I pulled my hand away, then turned, hooking my arm through Olmina’s soft, heavy arm once more, and strode away at a rapid pace, pulling her along with me, until she tugged back to slow me down.
“He’s a handsome one, that man,” she commented, “a bit rash, but the face of a seraph.”
Ah,
I thought, smiling,
so even Olmina has been moved by him.
After that meeting, I found his tall, lank frame a singular source of disruption whenever he appeared. He differed greatly from my father, who entered a room and immediately established a presence with others. I knew where I stood in a room with my father, even with his sporadic ill tempers, for he was, at least at one time, an almost predictable class of planet.
But whenever Hamish advanced, I was unsure of my ground. I found myself leaning too close to him at times. I remembered the
pavana venetiana, the pavana ferrarese,
the exquisite dances of my youth, accompanied by the lute, an instrument considered too sensual for women to play. The evenings at the Villa Barberini, lit by long rectangles of late sun falling from the windows as we passed in and out of the circles of honey-scented candles. Back then, my mother looked expectantly upon my unflagging joy in the music. She thought of suitors; I thought of gestures. She’d never savored that kind of freedom, for she’d married my father at fifteen and hadn’t known another before him. Sometimes when I danced, I imagined a homunculus, a little man dancing within at the center of me. (Is this what it felt like to be full with child?) I never tired of the saltarellos, the pivas, the
spingardi.
Until the death of Maurizio.
My notes for
The Book of Diseases
occupied me well as Edenburg’s dark days of winter progressed, but I began to cherish the occasions when I would meet Hamish, and fret when I did not.
Christmas in Edenburg was a solemn affair. The inhabitants were forbidden by the Presbyterian elders to bake yuletide bread in their homes, and even the poor bakers themselves were interrogated about those who might order any such cake or bun. To cheer me, Hamish had agreed to escort me on another walk along the Water of Leyth the following day. Lorenzo joined us.
After we passed through the town gates, we followed the footpath that ran along the banks of the water, southward this time, toward its source in the Pentland Hills. Dark red coppices of willow stood dripping in the fog. Gorse and withered grasses lay sodden beyond the trees. “I warned you that you won’t see much of the countryside today,” said Hamish, amused that I’d insisted on going out anyway.
“Yes, but we can sense the fields and hills, the scent of winter earth. Maybe we’ll even hear a few birds,” I answered, pulling my red Hollant cloak about me. Naturally I couldn’t admit to Hamish that I had just wanted to see
him.
Lorenzo piped up from behind us. “This cold could split a stone! Still, it’s better than coal smoke and gloomy houses.”
“You’re right, this is just the thing for a dry temperament, though I suppose we could do without the bilious cold,” I agreed.
“And so, do you organize your book by the humors, then?” asked Hamish.

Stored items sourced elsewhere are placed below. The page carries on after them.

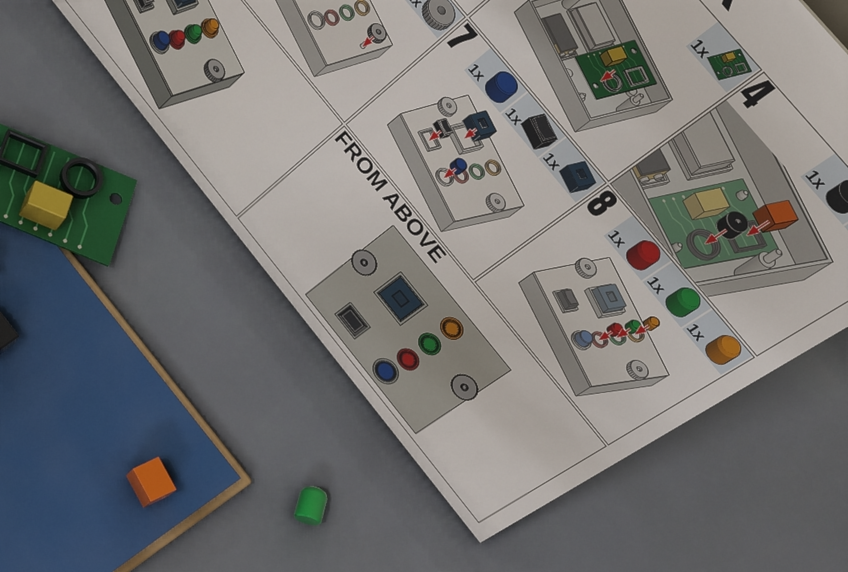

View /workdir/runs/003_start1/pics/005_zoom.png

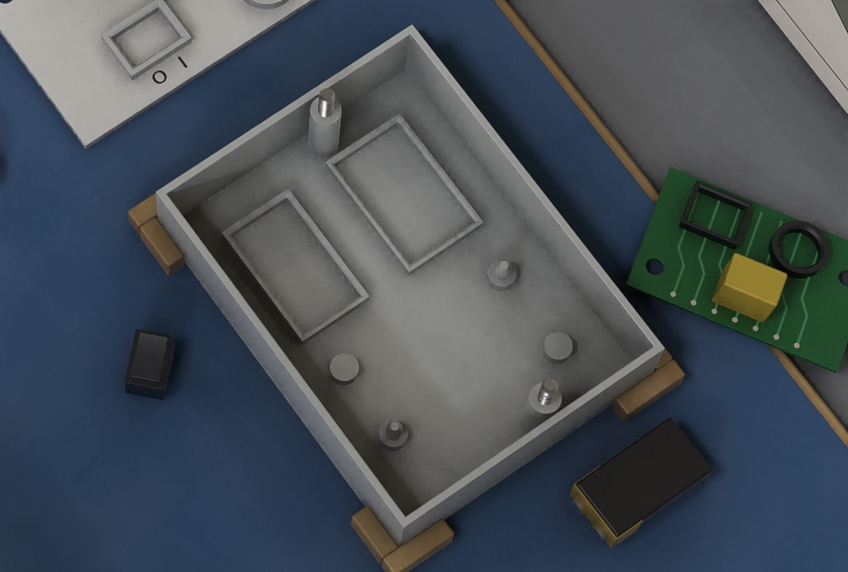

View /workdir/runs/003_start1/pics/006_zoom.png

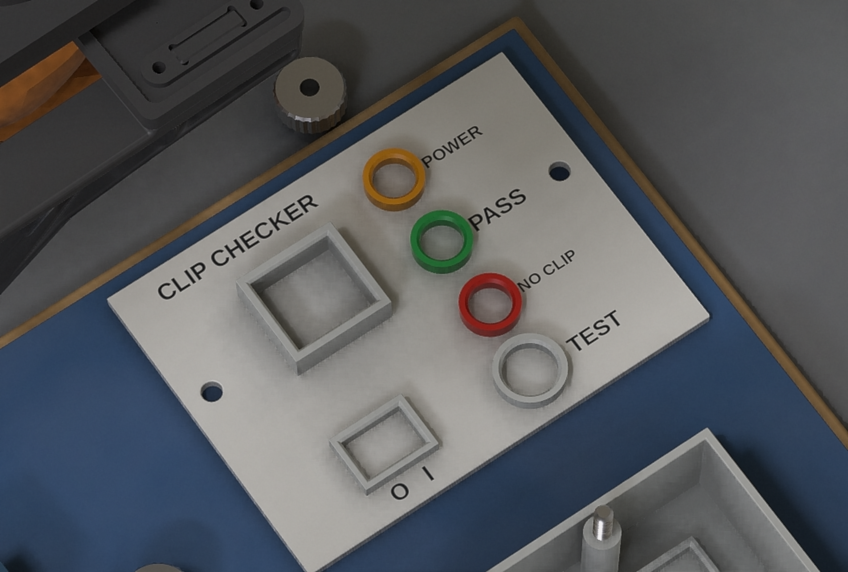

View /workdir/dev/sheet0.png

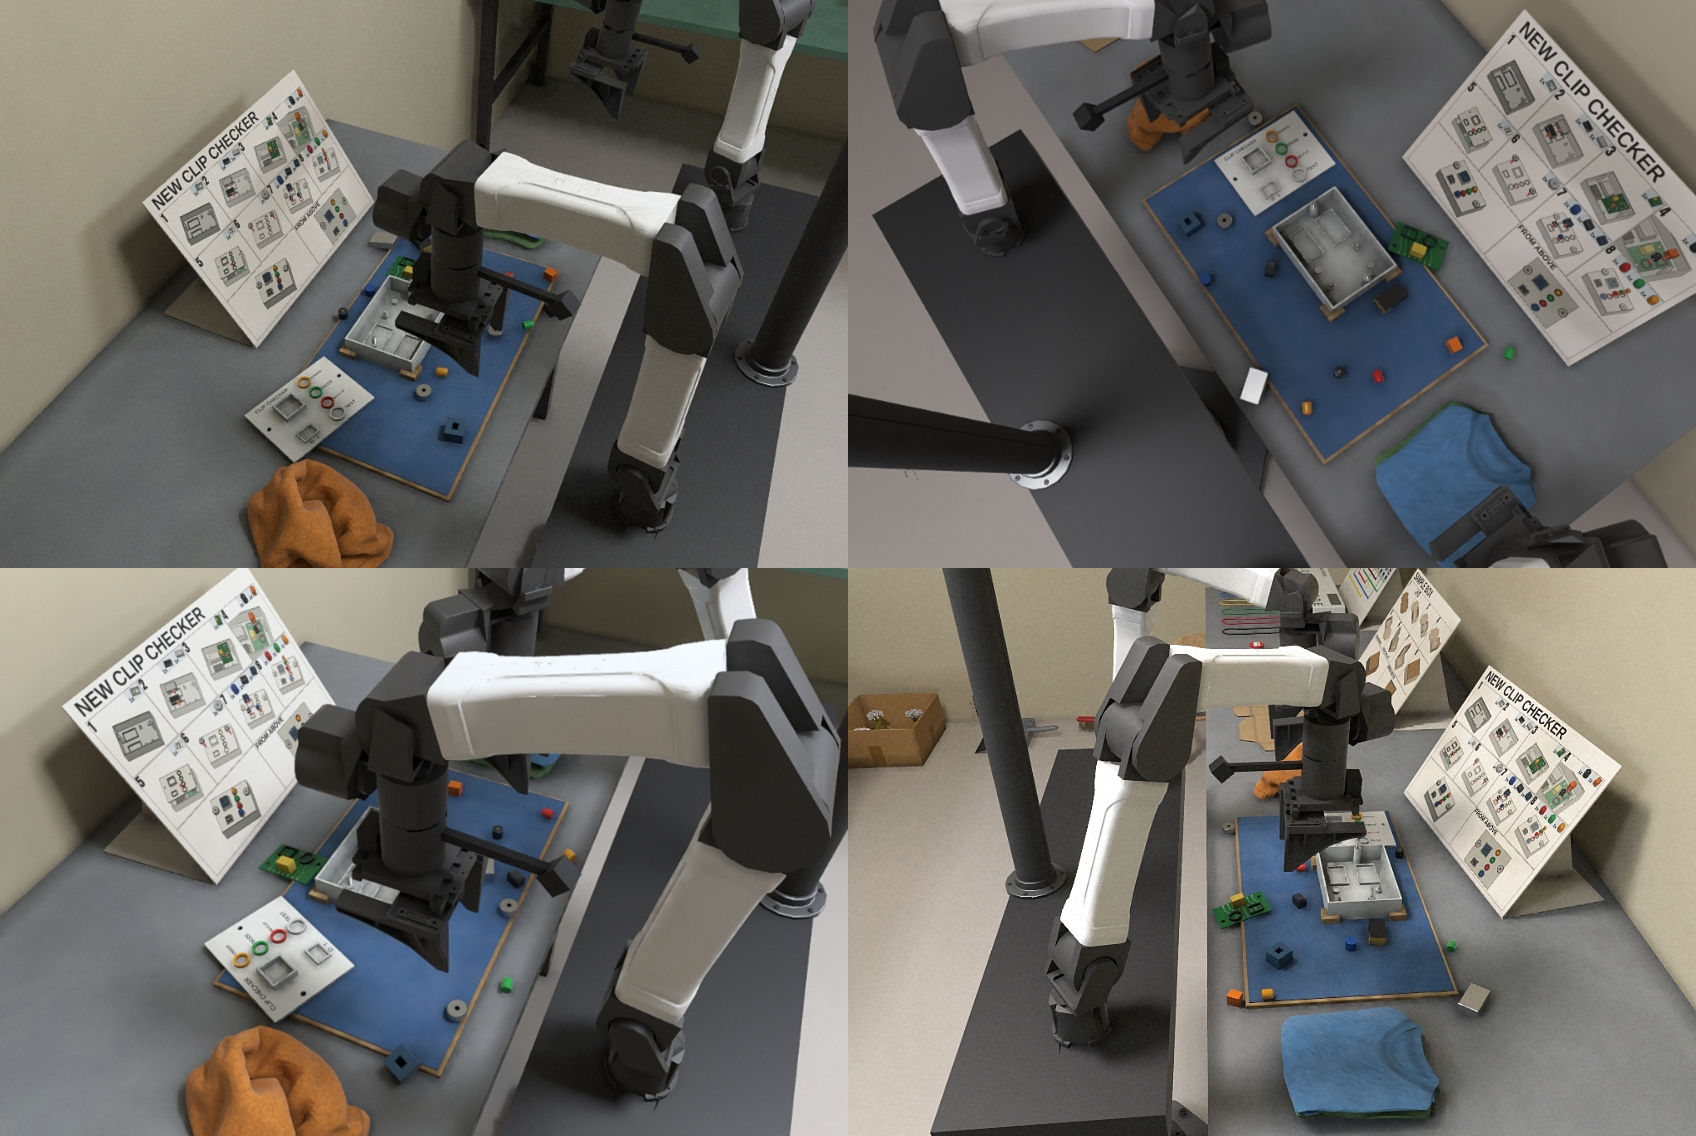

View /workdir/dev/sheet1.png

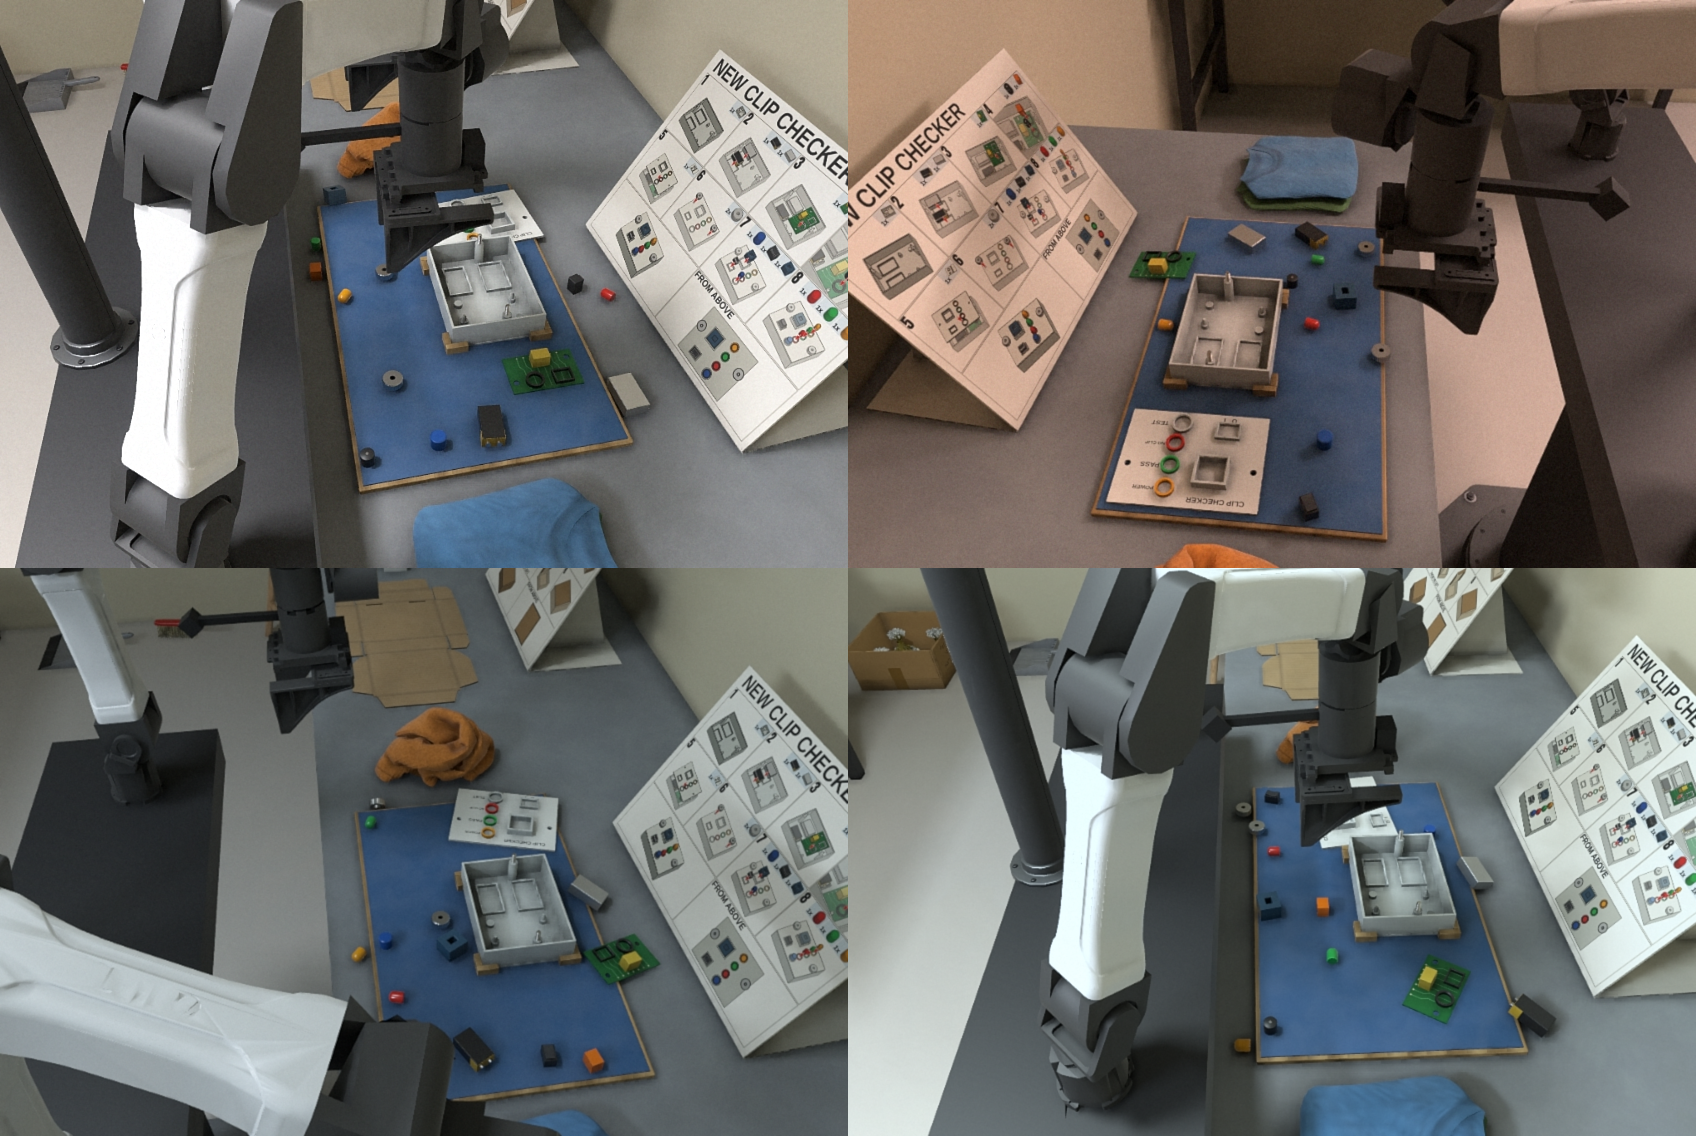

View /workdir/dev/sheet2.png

“I’m not sure thus far of the classes of malady and cure. My father hadn’t yet suggested categories, so I lack his guidance.” We walked briskly as we spoke, to warm ourselves, and Lorenzo dropped behind.
“Wouldn’t it be more useful to gather them under the elements of place rather than humors? For those of us who live in wet regions would be able to turn to ‘Diseases Engendered by Rivers and Lakes,’ ‘Diseases Wrought by Swamps,’ and so on.”
I was delighted by this suggestion. “There is a great appeal to the Hippocratic Corpus,” I admitted, “the three environs of Airs, Waters, and Places. But the places aren’t entirely fitting for this work, though I’m drawn to the category of waters. When a person is porous, he is healthy. We may judge disease by the motions of water, how the urine flows, its color and quality, likewise the sweat, saliva, and tears. But the humors are more compelling for me. A melancholic can turn to her inclination and immediately find ways to restore balance.” As I spoke, I warmed to his presence beside me. No man had talked so freely with me about medicine since my father.